This is a difficult problem to measure. The best measure, after completing the time-consuming activity of rationalization, is the number of alarms that did not require a response and were removed. It is not uncommon to remove 50 percent of alarms during rationalization. This is not to say the objective of rationalization is to remove alarms. The objective is to make sure you have the right alarms, at the right set point, with the right priority, and with the right documentation to train the operators.

Rationalization may designate some indications, not as alarms, but as alerts. Alerts are indicated on a different list from alarms, separating the “important” from the “urgent and important.” Alert is defined as audible and/or visible means of indicating to the operator an equipment or process condition that requires awareness and which does not meet the criteria for an alarm.

Another common cause for this problem is alarms that stay in alarm for extended periods (see #4).
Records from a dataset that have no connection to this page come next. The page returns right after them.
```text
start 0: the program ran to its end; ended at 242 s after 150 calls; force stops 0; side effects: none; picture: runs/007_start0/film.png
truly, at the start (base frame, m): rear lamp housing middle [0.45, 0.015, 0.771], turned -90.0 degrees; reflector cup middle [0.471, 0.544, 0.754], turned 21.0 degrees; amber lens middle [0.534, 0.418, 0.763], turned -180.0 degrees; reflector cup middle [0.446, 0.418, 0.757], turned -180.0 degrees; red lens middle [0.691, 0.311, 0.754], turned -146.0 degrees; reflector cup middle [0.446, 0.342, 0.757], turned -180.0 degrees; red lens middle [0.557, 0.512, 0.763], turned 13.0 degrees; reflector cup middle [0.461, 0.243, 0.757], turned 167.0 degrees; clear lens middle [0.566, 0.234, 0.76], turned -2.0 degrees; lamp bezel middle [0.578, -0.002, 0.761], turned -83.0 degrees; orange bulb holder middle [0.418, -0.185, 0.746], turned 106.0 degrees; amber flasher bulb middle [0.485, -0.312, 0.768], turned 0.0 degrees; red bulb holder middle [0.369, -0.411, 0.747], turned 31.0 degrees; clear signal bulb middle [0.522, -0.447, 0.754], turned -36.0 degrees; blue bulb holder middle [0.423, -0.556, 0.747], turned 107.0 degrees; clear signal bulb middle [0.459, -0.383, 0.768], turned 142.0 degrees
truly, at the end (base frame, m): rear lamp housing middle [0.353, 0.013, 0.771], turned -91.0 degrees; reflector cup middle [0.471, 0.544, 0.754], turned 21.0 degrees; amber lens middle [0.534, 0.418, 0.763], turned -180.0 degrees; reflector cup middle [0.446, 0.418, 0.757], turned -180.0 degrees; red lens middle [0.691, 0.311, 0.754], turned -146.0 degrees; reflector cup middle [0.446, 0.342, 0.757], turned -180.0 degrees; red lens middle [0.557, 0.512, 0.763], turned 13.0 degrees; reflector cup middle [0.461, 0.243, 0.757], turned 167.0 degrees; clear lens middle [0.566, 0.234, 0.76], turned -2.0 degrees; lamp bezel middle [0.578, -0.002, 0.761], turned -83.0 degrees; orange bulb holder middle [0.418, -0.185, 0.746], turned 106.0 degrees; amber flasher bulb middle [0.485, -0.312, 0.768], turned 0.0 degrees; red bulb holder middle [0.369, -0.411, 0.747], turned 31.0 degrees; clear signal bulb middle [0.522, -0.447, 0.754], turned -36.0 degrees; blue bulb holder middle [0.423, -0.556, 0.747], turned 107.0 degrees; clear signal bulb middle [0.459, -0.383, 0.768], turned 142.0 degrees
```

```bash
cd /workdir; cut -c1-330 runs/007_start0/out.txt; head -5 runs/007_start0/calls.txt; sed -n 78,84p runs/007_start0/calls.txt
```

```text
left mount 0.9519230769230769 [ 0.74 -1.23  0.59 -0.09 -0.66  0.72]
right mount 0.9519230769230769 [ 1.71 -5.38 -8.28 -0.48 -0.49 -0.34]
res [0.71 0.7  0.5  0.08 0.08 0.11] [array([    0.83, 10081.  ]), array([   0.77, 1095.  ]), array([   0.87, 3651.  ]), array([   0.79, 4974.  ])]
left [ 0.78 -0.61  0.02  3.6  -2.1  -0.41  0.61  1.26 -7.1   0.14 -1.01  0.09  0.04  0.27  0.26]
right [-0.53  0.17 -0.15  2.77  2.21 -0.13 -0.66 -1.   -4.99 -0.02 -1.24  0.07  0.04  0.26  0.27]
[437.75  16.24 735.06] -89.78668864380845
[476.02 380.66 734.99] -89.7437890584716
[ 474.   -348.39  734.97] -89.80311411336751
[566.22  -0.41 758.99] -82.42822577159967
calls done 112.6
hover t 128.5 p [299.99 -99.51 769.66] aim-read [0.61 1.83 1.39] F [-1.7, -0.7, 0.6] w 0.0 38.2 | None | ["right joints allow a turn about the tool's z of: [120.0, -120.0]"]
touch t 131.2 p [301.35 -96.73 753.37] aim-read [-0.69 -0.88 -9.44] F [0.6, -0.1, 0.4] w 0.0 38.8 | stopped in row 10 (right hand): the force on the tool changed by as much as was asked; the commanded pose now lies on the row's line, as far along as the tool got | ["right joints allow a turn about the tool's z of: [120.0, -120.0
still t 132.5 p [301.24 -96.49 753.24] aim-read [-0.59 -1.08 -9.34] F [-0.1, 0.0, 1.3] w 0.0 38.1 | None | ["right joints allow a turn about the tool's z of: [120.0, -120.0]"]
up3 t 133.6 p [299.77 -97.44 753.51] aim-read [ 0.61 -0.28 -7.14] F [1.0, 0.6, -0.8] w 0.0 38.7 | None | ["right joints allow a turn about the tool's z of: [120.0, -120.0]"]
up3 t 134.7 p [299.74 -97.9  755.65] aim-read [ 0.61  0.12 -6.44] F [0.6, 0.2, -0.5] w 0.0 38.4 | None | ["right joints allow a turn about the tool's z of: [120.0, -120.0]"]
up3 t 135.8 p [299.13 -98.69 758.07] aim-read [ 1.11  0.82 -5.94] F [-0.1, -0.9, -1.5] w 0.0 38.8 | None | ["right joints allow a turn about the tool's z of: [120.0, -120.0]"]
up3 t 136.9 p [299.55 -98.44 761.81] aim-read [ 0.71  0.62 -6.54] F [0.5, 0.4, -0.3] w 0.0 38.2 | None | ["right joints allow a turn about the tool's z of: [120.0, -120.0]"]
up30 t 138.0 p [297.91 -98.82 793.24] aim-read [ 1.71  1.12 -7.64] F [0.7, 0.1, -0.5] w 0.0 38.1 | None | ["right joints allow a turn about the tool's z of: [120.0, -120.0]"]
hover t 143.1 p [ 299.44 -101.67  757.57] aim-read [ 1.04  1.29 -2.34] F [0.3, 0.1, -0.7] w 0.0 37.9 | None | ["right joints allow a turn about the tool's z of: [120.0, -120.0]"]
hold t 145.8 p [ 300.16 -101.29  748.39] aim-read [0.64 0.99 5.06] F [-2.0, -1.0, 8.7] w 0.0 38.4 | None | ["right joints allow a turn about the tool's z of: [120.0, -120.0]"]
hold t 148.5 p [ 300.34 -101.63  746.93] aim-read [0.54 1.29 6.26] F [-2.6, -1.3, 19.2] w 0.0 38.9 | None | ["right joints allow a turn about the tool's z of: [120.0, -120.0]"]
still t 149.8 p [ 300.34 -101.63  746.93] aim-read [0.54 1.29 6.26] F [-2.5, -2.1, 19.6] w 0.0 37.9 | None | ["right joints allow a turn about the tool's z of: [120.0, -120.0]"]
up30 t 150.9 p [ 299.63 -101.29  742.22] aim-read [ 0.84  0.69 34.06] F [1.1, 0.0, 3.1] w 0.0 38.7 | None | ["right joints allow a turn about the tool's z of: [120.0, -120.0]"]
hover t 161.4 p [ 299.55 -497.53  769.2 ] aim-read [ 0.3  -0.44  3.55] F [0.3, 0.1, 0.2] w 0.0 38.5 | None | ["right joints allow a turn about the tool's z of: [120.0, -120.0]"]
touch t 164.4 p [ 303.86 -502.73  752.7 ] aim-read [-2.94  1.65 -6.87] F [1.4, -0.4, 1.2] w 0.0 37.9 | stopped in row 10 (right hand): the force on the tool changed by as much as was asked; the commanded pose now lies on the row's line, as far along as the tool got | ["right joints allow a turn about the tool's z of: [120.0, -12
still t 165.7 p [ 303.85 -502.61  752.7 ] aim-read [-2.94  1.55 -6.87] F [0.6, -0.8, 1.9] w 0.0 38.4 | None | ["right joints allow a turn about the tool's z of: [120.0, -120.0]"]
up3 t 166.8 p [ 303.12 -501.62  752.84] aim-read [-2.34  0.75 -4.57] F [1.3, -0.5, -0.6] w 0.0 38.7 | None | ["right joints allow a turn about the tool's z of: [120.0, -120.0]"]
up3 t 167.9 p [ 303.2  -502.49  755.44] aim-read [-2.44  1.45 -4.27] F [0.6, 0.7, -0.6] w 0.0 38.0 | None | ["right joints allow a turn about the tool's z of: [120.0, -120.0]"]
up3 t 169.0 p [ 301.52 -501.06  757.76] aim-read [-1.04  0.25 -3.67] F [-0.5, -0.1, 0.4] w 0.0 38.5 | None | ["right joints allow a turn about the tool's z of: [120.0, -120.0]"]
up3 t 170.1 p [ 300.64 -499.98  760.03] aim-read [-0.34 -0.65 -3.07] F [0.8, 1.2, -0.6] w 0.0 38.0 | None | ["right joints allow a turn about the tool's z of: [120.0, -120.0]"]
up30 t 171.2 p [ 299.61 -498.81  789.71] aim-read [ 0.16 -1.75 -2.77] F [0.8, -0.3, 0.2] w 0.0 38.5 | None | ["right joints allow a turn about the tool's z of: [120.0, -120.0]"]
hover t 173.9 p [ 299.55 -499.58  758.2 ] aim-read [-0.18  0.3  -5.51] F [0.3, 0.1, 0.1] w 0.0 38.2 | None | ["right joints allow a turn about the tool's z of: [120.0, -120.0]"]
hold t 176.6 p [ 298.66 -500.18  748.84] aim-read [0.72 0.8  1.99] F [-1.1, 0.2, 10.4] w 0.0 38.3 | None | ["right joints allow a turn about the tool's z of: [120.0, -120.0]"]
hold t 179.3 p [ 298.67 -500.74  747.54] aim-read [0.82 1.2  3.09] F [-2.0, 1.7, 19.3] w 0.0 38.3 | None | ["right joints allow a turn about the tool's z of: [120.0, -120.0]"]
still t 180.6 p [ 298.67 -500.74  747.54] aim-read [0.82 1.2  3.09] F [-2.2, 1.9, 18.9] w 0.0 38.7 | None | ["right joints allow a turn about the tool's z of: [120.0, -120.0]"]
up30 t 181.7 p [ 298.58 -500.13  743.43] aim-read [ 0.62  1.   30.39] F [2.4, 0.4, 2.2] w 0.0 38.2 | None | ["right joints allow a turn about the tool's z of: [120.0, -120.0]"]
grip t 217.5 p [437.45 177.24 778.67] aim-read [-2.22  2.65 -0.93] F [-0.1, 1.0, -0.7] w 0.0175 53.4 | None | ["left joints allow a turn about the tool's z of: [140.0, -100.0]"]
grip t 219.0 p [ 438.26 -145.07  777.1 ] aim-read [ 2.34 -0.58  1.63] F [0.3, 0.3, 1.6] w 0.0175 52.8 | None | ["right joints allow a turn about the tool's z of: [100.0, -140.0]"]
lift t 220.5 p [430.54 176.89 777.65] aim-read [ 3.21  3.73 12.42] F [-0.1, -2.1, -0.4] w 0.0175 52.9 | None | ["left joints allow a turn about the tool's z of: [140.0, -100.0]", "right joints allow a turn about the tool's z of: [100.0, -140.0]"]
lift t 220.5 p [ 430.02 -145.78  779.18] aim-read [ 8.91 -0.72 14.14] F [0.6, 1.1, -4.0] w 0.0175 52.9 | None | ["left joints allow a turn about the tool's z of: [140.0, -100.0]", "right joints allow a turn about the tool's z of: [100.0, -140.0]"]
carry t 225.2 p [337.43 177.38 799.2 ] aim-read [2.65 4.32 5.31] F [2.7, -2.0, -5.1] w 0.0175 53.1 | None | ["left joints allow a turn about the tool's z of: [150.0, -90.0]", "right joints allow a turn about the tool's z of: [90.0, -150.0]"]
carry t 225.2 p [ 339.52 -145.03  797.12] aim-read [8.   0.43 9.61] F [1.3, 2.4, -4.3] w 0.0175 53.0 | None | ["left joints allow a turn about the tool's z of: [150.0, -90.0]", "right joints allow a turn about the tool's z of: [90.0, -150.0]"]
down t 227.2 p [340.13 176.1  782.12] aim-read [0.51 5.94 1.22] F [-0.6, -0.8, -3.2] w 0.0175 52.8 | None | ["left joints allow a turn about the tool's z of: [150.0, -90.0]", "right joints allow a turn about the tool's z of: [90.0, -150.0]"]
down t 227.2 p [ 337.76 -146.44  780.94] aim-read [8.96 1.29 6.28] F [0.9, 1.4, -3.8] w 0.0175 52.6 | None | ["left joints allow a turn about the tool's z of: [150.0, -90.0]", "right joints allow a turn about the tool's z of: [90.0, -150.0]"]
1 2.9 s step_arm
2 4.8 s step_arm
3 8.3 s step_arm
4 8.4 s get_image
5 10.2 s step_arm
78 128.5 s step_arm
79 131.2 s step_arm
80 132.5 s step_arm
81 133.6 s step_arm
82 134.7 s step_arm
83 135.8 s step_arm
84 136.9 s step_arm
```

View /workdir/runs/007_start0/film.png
4) Alarms that stay in alarm

The alarm summary may be filled with stale alarms, or alarms that remain in alarm more than 24 hours. These may be alarms that do not require a response (see #3) or alarms that once did require a response, but the response is no longer needed. These alarms clutter the alarm summary and desensitize the operator. Although some people may disagree, stale alarms are by definition considered nuisance alarms.

The measurement of stale alarms is easy: the number of alarms annunciated (on the alarm summary) over 24 hours. Stale alarms as old as 13 years in alarm have been reported. Certainly that alarm was not needed.

Two common causes for stale alarms are control system configuration practices and lax management of change. One survey of stale alarms found approximately 30 percent were on equipment that was not operating because it was not needed at the time. For example, the basic configuration practices created an alarm that a pump was not running—even when the pump was intentionally not running. Good basic configuration practices prevent many alarms.

A second cause for stale alarms is poor management of change. When equipment is removed from the field, the alarms should be removed from the control system, or at least decommissioned, as part of the management of change process. It is not uncommon to find alarms at the bottom of the alarm summary for equipment that was removed years ago.

5) Alarms with the wrong priority

Many alarms have the wrong priority assigned, which makes priority less meaningful for the operator, and potentially meaningless. This can lead to the wrong choice of action when multiple alarms occur. It is worth noting that for batch processes (ISA-TR18.2.6-2012), alarm priority often needs to change from process step to step, so that if a single priority is specified for an alarm during rationalization, it is likely that the priority will be OK for some process steps but not others.

Measuring this problem also occurs only after rationalization. A consistent method of prioritization based on consequence severity and time to respond can radically change the alarm priorities. In some cases, 80 percent of the alarm priorities have been changed, mostly to a lower priority.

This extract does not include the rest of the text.